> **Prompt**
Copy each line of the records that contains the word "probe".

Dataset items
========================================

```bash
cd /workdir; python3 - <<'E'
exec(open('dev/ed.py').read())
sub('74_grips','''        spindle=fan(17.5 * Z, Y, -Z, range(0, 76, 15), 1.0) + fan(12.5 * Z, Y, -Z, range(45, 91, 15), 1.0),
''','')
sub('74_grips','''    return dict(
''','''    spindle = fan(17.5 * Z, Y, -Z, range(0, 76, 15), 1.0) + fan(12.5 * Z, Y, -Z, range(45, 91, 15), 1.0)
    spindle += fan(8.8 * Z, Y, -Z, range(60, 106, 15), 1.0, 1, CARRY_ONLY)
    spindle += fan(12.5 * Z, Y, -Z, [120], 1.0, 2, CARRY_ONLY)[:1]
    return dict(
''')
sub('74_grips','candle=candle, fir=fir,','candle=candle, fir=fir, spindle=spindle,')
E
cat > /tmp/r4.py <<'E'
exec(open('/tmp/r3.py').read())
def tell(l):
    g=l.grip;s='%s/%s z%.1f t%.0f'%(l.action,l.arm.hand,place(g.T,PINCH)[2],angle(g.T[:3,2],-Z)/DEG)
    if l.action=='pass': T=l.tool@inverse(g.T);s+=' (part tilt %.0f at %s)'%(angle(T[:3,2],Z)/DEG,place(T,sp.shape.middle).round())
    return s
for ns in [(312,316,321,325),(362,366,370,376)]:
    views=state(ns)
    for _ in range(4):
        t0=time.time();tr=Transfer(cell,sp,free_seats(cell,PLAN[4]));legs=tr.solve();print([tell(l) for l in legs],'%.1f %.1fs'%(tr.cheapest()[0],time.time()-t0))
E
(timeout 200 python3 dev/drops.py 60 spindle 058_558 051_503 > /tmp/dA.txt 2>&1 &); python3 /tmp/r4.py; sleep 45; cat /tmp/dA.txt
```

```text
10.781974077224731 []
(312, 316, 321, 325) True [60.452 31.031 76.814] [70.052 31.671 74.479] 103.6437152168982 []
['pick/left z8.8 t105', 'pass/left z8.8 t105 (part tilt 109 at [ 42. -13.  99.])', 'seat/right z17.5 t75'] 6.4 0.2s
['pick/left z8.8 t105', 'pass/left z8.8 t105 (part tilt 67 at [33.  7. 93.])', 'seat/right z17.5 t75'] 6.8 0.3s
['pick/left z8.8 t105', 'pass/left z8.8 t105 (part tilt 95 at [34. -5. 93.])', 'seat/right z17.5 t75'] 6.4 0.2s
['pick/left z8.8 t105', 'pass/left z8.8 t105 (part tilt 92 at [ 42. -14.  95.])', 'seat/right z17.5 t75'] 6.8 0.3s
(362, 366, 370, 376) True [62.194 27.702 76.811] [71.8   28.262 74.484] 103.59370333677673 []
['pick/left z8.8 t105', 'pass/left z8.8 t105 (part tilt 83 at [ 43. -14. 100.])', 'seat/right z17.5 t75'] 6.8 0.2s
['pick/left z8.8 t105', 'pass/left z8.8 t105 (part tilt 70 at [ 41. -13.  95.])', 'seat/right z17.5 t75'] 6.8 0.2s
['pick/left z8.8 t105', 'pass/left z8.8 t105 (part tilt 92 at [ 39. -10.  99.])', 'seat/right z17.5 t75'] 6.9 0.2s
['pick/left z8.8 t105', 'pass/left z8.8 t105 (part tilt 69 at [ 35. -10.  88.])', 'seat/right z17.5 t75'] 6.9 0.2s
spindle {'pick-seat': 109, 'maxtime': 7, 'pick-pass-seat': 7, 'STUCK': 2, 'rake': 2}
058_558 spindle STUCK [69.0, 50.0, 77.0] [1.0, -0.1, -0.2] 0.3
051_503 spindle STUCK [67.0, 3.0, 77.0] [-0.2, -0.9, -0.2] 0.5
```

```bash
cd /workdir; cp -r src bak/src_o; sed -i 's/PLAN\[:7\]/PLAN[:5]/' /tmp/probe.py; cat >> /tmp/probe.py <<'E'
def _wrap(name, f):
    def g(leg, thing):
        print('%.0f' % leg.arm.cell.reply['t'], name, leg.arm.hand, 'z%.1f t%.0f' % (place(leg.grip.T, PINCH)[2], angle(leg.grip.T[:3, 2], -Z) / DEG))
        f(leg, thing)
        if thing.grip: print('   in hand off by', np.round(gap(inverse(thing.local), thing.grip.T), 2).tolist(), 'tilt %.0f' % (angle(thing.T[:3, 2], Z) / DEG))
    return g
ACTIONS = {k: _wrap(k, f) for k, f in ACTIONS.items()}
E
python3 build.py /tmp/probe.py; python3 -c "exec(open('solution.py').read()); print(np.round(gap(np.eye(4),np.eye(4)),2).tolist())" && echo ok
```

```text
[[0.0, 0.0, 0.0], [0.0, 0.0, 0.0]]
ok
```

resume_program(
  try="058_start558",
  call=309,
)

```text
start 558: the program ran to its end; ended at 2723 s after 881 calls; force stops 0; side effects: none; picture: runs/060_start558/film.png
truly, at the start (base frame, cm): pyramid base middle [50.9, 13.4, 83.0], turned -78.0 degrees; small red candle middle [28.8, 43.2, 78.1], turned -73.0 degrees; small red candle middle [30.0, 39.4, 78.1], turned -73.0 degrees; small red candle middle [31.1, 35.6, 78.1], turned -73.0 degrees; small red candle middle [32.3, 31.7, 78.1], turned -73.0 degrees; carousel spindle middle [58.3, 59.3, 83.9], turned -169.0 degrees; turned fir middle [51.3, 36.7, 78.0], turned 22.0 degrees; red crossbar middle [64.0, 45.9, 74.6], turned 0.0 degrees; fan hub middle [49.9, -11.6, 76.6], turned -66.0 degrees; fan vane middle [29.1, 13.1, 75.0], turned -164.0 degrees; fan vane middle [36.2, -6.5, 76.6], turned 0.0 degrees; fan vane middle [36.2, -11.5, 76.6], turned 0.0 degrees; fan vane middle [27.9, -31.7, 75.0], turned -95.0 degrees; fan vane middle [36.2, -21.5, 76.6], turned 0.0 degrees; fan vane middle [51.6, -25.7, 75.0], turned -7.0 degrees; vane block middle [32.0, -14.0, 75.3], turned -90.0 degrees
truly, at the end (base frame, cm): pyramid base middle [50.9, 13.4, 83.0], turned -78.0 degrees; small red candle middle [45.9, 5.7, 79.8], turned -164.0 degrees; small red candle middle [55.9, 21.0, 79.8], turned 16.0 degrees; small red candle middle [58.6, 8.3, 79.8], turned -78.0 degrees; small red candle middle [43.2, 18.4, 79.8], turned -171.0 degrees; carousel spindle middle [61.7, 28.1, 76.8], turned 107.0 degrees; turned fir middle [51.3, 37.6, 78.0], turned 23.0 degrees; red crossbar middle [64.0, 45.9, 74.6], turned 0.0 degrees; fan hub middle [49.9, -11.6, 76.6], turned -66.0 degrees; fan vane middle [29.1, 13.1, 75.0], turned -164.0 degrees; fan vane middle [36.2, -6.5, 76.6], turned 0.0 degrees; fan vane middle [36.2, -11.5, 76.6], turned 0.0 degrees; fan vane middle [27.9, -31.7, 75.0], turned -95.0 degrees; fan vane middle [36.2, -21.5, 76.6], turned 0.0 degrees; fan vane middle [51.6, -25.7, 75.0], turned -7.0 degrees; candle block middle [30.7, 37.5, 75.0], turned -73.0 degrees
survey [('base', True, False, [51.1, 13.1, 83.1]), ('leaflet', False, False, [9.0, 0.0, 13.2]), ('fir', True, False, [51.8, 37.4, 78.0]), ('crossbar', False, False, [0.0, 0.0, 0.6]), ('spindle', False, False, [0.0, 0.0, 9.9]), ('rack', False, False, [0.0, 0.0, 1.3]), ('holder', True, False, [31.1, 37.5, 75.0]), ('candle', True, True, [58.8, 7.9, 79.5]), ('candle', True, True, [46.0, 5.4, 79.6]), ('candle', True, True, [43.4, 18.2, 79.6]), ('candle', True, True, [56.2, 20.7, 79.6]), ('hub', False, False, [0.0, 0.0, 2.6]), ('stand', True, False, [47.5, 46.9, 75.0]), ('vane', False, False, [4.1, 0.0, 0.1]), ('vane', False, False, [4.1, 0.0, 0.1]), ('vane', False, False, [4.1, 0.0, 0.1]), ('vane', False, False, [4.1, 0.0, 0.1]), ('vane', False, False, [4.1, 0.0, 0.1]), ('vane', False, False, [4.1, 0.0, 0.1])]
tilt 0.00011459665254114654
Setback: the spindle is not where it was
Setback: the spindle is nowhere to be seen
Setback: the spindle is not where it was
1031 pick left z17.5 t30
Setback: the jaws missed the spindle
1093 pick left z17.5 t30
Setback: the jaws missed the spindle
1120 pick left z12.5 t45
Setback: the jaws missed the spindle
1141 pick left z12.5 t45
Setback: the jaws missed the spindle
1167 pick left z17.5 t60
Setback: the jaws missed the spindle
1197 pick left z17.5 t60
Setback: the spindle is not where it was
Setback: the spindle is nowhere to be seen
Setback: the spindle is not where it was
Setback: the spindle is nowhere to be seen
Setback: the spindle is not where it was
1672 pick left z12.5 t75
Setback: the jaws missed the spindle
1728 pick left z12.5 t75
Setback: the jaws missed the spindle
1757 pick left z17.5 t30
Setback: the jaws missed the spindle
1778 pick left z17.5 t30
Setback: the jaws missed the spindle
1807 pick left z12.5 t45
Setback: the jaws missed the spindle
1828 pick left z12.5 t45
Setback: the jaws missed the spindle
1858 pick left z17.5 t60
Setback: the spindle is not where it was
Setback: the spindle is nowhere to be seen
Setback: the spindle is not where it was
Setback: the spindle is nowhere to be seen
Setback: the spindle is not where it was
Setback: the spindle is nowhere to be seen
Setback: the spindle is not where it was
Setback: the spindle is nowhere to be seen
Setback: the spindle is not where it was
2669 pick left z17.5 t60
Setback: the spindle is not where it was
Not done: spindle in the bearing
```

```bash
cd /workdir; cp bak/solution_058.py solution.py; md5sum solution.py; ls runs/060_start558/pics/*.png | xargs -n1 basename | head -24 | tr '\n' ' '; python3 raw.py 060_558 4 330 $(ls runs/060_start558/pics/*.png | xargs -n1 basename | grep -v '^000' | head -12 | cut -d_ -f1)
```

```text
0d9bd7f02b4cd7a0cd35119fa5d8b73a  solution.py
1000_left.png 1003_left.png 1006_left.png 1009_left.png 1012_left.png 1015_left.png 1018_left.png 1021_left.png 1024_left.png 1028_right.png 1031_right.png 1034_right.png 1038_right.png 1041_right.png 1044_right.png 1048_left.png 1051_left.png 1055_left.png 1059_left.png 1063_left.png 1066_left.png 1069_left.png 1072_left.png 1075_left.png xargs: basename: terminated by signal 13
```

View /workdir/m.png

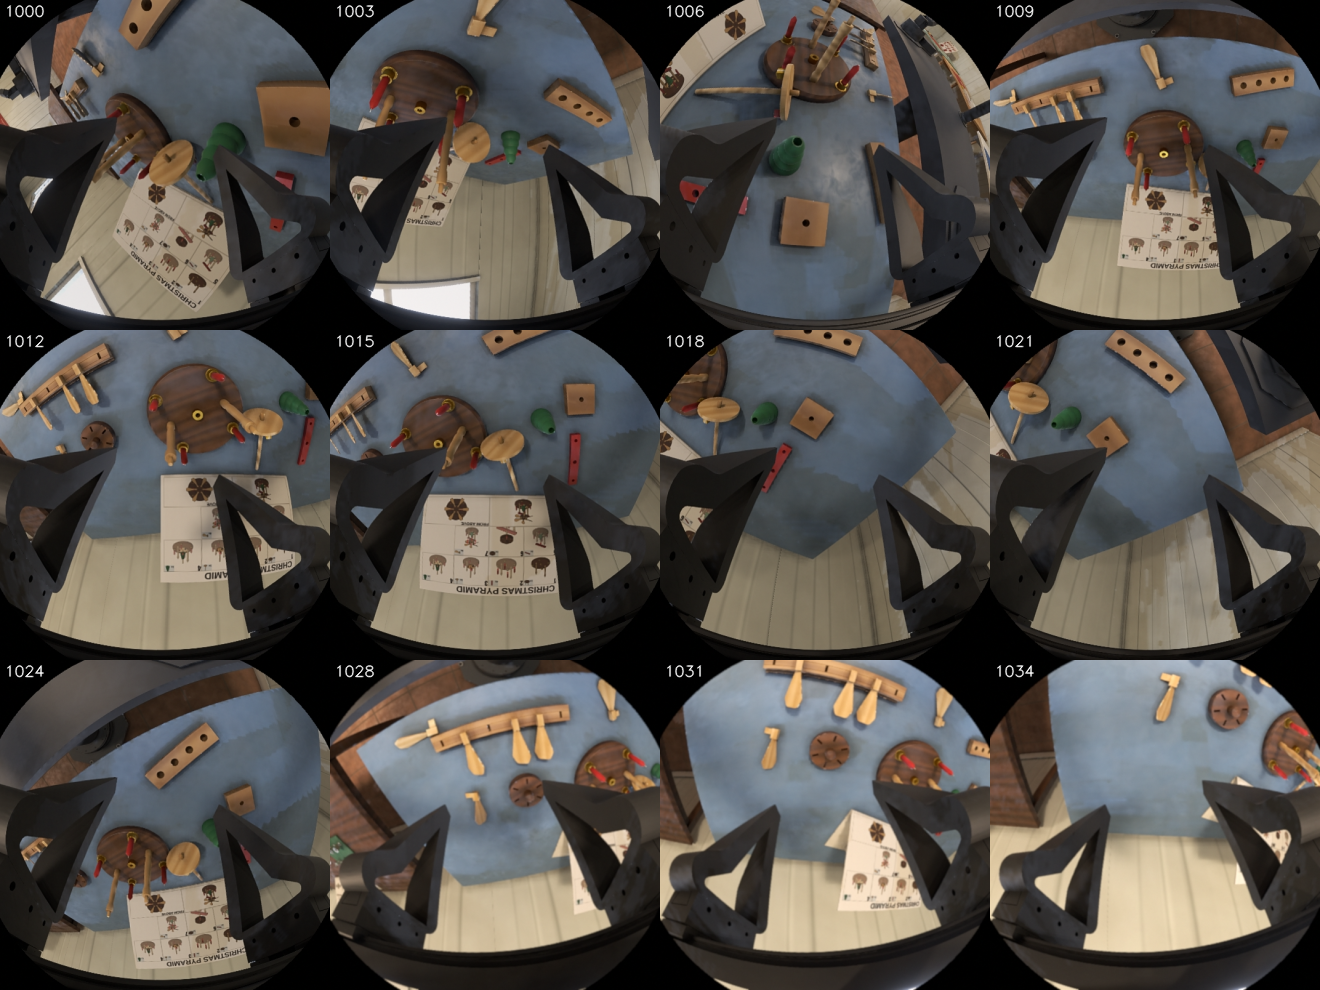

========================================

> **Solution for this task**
cd /workdir; cp -r src bak/src_o; sed -i 's/PLAN\[:7\]/PLAN[:5]/' /tmp/probe.py; cat >> /tmp/probe.py <<'E'
python3 build.py /tmp/probe.py; python3 -c "exec(open('solution.py').read()); print(np.round(gap(np.eye(4),np.eye(4)),2).tolist())" && echo ok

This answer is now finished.